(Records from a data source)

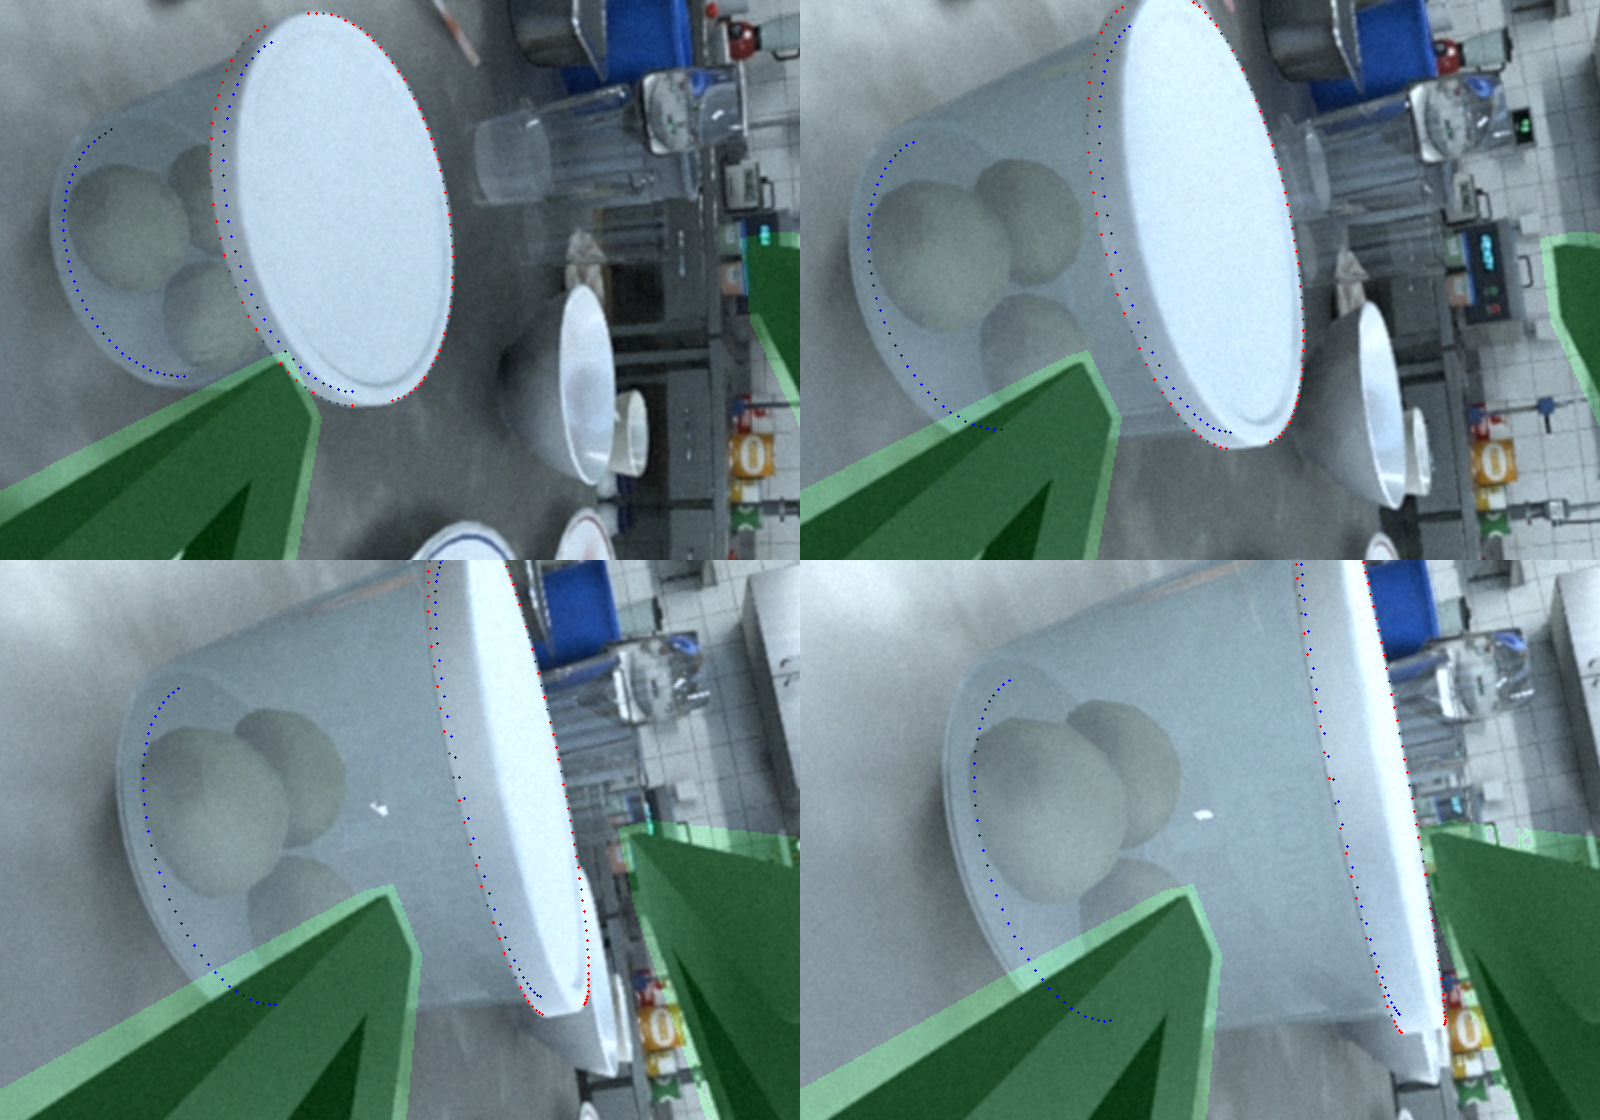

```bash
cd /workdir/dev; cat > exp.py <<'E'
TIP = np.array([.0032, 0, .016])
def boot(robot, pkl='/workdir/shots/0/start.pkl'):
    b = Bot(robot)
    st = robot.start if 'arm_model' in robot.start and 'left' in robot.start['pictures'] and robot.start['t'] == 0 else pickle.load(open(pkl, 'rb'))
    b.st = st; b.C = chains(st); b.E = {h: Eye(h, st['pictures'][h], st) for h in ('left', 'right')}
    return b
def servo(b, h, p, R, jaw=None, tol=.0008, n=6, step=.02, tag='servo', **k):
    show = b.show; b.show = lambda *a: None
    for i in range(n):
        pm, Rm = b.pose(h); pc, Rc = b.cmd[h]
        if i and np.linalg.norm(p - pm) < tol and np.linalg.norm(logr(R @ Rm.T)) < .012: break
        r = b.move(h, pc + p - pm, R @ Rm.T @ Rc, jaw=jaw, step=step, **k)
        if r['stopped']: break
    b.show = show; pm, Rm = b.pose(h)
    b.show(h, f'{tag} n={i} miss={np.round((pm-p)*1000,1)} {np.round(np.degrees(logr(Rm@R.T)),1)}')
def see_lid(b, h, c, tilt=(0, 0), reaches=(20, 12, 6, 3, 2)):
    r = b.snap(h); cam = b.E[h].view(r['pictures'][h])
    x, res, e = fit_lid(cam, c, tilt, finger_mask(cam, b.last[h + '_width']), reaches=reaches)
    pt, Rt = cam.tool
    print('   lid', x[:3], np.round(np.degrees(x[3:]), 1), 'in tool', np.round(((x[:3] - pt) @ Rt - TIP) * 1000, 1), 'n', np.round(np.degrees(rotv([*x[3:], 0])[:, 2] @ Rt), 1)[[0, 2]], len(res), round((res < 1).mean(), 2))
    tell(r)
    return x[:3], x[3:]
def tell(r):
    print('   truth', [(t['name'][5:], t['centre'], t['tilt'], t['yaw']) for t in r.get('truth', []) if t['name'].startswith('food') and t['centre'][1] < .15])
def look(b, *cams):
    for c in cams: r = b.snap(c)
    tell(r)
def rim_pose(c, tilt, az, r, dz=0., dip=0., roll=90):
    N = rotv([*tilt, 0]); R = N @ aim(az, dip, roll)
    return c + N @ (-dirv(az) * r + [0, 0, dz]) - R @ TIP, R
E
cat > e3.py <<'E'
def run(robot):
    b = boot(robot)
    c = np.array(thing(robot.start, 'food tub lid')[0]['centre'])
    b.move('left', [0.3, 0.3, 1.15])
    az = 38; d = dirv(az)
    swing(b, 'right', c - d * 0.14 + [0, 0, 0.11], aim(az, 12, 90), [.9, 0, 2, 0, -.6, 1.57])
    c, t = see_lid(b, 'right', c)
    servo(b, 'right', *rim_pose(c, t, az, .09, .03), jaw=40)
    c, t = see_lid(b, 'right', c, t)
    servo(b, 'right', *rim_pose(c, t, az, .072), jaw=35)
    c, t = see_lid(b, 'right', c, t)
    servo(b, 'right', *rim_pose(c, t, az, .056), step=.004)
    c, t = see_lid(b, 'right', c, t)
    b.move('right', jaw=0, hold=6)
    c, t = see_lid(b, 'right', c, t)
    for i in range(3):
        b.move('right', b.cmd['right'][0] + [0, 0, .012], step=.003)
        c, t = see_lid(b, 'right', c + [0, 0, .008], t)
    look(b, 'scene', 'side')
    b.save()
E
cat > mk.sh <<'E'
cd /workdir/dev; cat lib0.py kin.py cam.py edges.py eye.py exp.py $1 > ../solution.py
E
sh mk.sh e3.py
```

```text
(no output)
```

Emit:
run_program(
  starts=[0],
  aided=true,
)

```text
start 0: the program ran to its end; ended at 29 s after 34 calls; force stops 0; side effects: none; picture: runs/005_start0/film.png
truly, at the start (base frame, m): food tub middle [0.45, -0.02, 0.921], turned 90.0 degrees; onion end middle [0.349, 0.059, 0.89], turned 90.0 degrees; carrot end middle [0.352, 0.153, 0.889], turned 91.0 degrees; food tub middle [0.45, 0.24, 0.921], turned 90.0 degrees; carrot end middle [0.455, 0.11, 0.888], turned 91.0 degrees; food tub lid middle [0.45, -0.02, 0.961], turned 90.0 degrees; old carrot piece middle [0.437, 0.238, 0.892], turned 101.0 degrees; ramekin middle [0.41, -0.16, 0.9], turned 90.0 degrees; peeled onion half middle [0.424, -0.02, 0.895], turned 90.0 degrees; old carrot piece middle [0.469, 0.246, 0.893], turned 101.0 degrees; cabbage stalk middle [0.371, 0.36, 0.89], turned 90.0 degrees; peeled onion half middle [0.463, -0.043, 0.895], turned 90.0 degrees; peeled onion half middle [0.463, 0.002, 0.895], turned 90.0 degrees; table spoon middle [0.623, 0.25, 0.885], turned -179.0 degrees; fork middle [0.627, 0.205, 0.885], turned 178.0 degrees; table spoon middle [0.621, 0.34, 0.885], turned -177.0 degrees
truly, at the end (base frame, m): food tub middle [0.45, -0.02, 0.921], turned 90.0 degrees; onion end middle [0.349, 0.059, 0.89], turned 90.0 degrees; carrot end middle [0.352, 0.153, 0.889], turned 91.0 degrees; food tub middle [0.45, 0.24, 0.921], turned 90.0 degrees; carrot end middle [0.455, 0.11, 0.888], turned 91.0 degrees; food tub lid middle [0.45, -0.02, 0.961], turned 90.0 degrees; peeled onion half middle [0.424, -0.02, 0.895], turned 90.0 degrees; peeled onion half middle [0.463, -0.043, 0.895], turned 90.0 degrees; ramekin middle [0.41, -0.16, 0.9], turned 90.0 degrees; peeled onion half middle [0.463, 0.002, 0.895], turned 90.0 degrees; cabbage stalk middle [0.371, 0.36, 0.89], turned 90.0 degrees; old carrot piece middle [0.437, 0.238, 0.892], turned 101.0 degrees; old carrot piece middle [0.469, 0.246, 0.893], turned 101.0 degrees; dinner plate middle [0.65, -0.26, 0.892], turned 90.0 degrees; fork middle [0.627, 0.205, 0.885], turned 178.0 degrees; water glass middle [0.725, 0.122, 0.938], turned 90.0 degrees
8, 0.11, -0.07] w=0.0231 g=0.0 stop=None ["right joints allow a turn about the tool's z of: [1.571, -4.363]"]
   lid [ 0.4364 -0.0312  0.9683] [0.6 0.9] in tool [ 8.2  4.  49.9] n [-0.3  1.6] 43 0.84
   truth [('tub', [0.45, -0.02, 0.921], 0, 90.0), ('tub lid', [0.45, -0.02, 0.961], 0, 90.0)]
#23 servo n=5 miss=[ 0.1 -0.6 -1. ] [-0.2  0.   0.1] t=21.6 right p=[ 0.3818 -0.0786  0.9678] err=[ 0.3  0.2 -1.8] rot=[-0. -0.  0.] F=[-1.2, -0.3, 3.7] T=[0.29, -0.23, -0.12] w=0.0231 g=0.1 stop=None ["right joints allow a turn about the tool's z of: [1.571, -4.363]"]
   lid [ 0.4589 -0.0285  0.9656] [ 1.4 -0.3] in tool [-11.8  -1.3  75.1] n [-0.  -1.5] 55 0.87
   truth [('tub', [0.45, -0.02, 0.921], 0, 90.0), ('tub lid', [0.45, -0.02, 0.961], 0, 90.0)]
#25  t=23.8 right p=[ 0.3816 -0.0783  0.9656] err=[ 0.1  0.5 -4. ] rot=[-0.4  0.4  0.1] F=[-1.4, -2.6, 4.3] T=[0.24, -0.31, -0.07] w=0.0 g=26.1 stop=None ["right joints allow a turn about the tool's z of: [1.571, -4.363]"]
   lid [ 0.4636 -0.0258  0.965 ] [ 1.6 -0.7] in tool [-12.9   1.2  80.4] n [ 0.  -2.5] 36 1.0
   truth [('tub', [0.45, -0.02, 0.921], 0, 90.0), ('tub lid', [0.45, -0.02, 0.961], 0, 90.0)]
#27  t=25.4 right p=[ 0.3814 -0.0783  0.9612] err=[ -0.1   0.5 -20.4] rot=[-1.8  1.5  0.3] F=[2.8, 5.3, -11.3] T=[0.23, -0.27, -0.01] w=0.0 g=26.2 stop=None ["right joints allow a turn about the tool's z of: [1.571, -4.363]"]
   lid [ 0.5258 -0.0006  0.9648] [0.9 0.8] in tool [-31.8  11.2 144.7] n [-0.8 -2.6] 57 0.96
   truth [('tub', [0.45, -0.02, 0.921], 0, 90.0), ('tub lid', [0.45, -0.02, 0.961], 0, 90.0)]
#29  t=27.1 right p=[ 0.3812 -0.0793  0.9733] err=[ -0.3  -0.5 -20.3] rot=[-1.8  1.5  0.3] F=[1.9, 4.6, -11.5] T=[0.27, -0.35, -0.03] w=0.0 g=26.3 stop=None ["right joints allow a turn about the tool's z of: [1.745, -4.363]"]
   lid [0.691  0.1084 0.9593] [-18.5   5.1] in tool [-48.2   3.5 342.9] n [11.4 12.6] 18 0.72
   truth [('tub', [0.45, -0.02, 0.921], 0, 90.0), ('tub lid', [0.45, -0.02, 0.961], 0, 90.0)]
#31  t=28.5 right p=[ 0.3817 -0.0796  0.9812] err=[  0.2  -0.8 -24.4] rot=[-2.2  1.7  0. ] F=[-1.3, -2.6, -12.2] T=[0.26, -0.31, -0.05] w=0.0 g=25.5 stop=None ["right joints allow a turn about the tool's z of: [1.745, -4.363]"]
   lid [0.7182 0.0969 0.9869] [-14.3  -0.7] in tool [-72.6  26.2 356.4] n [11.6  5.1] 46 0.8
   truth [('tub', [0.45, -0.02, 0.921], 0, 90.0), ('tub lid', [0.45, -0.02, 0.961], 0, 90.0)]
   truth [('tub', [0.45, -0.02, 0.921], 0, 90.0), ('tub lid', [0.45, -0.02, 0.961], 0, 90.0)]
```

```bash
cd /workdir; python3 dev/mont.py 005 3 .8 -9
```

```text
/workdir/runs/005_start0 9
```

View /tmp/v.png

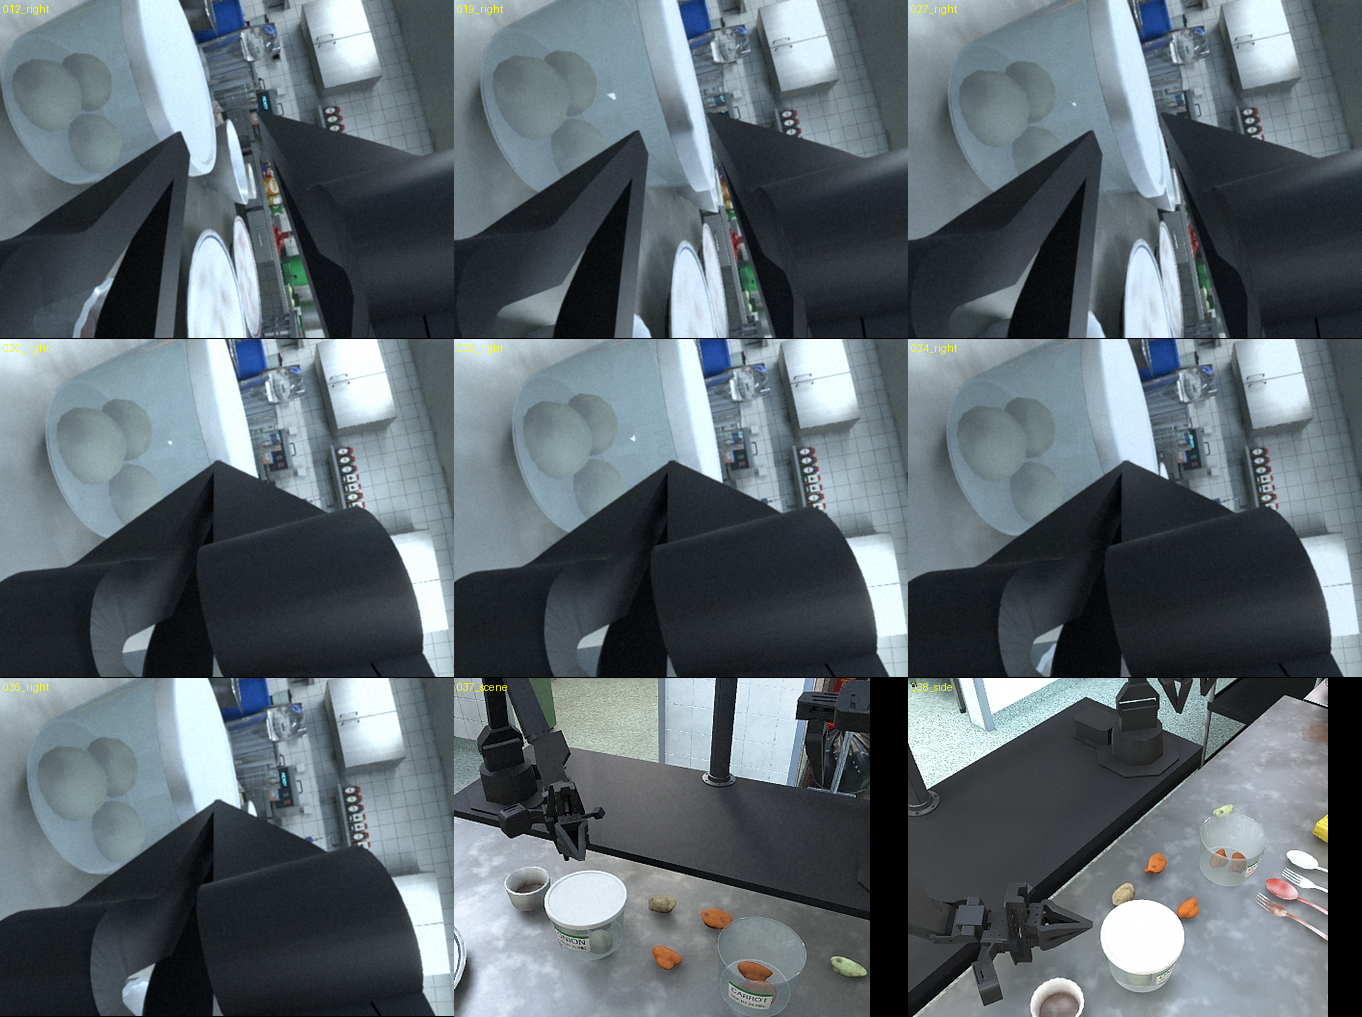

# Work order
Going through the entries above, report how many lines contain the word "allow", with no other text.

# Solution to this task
6